Uchimura Kaho’s bright and clean in Tokyo: an Interview


“bright and clean in Tokyo,” a poem by Uchimura Kaho (内村佳保), was originally submitted for Issue 30 of Superstition Review.


bright and clean in Tokyo

My uncle is dead. He was wrapped in dry ice, wearing a white kimono on the tatami. My mother’s brother. He was often angry. Few things did we ever talk about. The doctor told me he was dying. A car from the Funeral Home carried him away. We were as black as ravens. It takes a long time to burn a person. Uncle takes two hours. Imagine the bones at the excavation site. Not all the bones will fit in the urn. I order an egg sandwich at the crematorium coffee shop. The sound of the teacups. The salad arrives quietly. No one smiles widely. No one is crying, either. The sweep window leads to the garden. Death is right next door. People are
burning, but the crematorium coffee shop is very bright and clean.


Uchimura Kaho (内 村 佳 保 ) is a Japanese writer. Her work won the grand prize at the Reconstruction Agency Slogan Competition 2017, Shimazaki Toson Poetry Competition 2021, Minokamo city Poetry Competition 2021, and Tajimi city Poetry Competition 2021. She is the author of three novels, Jyuusan-sai-no-taidou, Inishie-gatari vol.1, and 7-second unison which won the grand prize at Funahashi Seiichi Under 30’s Literary Prize 2021. Her work has appeared or is forthcoming in North Dakota Quarterly, Mantis (Stanford University), The Ekphrastic Review, New World Writing, Cordite Poetry Review, Eunoia Review, Sazeracs, Smoky Ink, Seashores, and Déraciné. Learn more on her website.

Amsterdam University College’s creative writing students, in an on-going project with Superstition Review, have chosen Uchimura Kaho’s “bright and clean in Tokyo” for a feature in our blog. They have also curated a variety of questions for Uchimura Kaho about “bright and clean in Tokyo” and her writing process. We are pleased to include those questions and Uchimura Kaho’s responses in an interview below. Please note that the transcript has been edited for clarity.
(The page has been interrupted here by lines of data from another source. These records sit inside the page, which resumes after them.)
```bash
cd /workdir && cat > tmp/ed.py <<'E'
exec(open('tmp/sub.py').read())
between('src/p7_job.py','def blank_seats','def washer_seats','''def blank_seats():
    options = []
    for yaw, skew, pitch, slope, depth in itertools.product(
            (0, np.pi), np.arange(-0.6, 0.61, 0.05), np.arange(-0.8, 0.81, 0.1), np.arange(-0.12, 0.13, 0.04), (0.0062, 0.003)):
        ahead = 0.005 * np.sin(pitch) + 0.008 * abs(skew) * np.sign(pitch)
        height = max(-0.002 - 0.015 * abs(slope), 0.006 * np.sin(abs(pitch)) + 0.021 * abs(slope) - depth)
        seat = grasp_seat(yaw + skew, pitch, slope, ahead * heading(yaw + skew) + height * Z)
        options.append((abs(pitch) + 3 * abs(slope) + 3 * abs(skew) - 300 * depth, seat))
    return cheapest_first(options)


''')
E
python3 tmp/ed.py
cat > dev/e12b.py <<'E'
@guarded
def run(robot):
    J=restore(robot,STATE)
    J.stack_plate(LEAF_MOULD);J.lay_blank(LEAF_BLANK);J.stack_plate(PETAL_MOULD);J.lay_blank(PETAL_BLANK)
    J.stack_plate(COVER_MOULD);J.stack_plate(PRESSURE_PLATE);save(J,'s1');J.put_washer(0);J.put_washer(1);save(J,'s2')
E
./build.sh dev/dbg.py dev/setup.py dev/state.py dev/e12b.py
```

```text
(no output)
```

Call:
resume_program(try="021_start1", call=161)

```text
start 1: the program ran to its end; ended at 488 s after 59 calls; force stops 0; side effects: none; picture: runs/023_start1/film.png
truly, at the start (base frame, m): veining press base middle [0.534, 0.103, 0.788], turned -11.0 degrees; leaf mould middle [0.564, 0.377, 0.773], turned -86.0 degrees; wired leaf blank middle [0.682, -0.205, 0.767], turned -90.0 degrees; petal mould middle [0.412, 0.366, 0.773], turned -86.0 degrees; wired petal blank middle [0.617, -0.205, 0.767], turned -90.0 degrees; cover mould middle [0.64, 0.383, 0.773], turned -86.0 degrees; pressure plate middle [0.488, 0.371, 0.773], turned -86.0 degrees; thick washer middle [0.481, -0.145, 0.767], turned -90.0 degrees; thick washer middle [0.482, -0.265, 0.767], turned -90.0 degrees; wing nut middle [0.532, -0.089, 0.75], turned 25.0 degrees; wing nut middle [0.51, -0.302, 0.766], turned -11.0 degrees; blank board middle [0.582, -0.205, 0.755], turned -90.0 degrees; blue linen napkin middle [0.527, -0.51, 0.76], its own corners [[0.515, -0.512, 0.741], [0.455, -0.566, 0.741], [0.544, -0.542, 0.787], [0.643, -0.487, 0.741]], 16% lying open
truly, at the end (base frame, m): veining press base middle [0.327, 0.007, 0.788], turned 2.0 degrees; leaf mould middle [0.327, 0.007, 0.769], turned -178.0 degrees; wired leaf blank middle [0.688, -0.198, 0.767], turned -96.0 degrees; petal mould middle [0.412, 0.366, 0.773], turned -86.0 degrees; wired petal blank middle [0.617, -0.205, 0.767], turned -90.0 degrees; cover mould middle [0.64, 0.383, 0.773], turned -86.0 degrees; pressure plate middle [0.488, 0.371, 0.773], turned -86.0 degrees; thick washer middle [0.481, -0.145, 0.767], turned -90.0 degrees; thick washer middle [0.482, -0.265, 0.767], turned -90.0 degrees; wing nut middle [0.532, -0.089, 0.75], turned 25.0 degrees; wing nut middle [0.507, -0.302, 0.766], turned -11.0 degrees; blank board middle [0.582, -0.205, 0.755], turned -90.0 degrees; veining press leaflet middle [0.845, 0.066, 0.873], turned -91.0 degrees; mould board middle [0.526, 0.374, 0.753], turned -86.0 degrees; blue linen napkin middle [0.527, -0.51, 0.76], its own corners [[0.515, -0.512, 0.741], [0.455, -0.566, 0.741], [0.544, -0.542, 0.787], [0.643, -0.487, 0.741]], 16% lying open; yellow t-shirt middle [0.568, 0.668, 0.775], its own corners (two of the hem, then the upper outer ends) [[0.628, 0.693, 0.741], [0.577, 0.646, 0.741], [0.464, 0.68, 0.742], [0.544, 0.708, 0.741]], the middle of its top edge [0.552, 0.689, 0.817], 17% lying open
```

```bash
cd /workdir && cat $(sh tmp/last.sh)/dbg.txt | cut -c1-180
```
Uchimura Kaho: Hi! I’m Uchimura Kaho. I’m a Japanese writer. When I was a junior high school student, I published my first novel, Jyuusan sai no taidou (2008). When I was a university student, I published my second novel, Inishie gatari vol. 1 (2014). Until I was a university student, I mainly wrote novels. When I was about to graduate from university, I started writing poetry as well. At the university library, I picked out a few poetry magazines, and I felt as if someone was telling me to try writing poetry.

Since the beginning of the pandemic, I also began to write in haiku, tanka, and senryu and submitting them for awards. Japanese people believe that spirits dwell in all things. What I feel when I compose poems, haiku, tanka, and senryu, is that they have the rhythm of Japanese spirits. The cherry blossoms, geckos, flies, rice balls, the full moon, the stars, and the gentle breeze and so on… They are all telling me to compose things as haiku, tanka, and senryu.

I compose their words into letters with them. Sometimes, they ask me to compose haiku, tanka, and senryu that I have never thought of. For example, one of my tankas is, “On the night of the day I dropped 500 yen, there was a full moon, and I found my lost item in the sky.” Believe it or not, the full moon gave me this tanka as a gift as I was walking down the street at night. I asked the full moon, as I walked, if I could change the tanka a bit—in my mind, of course—but the full moon told me this tanka was good—absolutely good, and that I should keep it as it was. As a result, this tanka won first prize in a newspaper tanka competition. So I guess, the full moon was right.

Tanka, haiku, and senryu are short, so I try to convey the hunch as directly as possible. Poems and novels are longer, so I try to mix in a little bit of my feelings with the hunch. It is like mixing a little bit of blue into red to make purple. When I can make a beautiful purple, I feel very happy. The process is the same whether I’m composing works in Japanese, English, or other languages.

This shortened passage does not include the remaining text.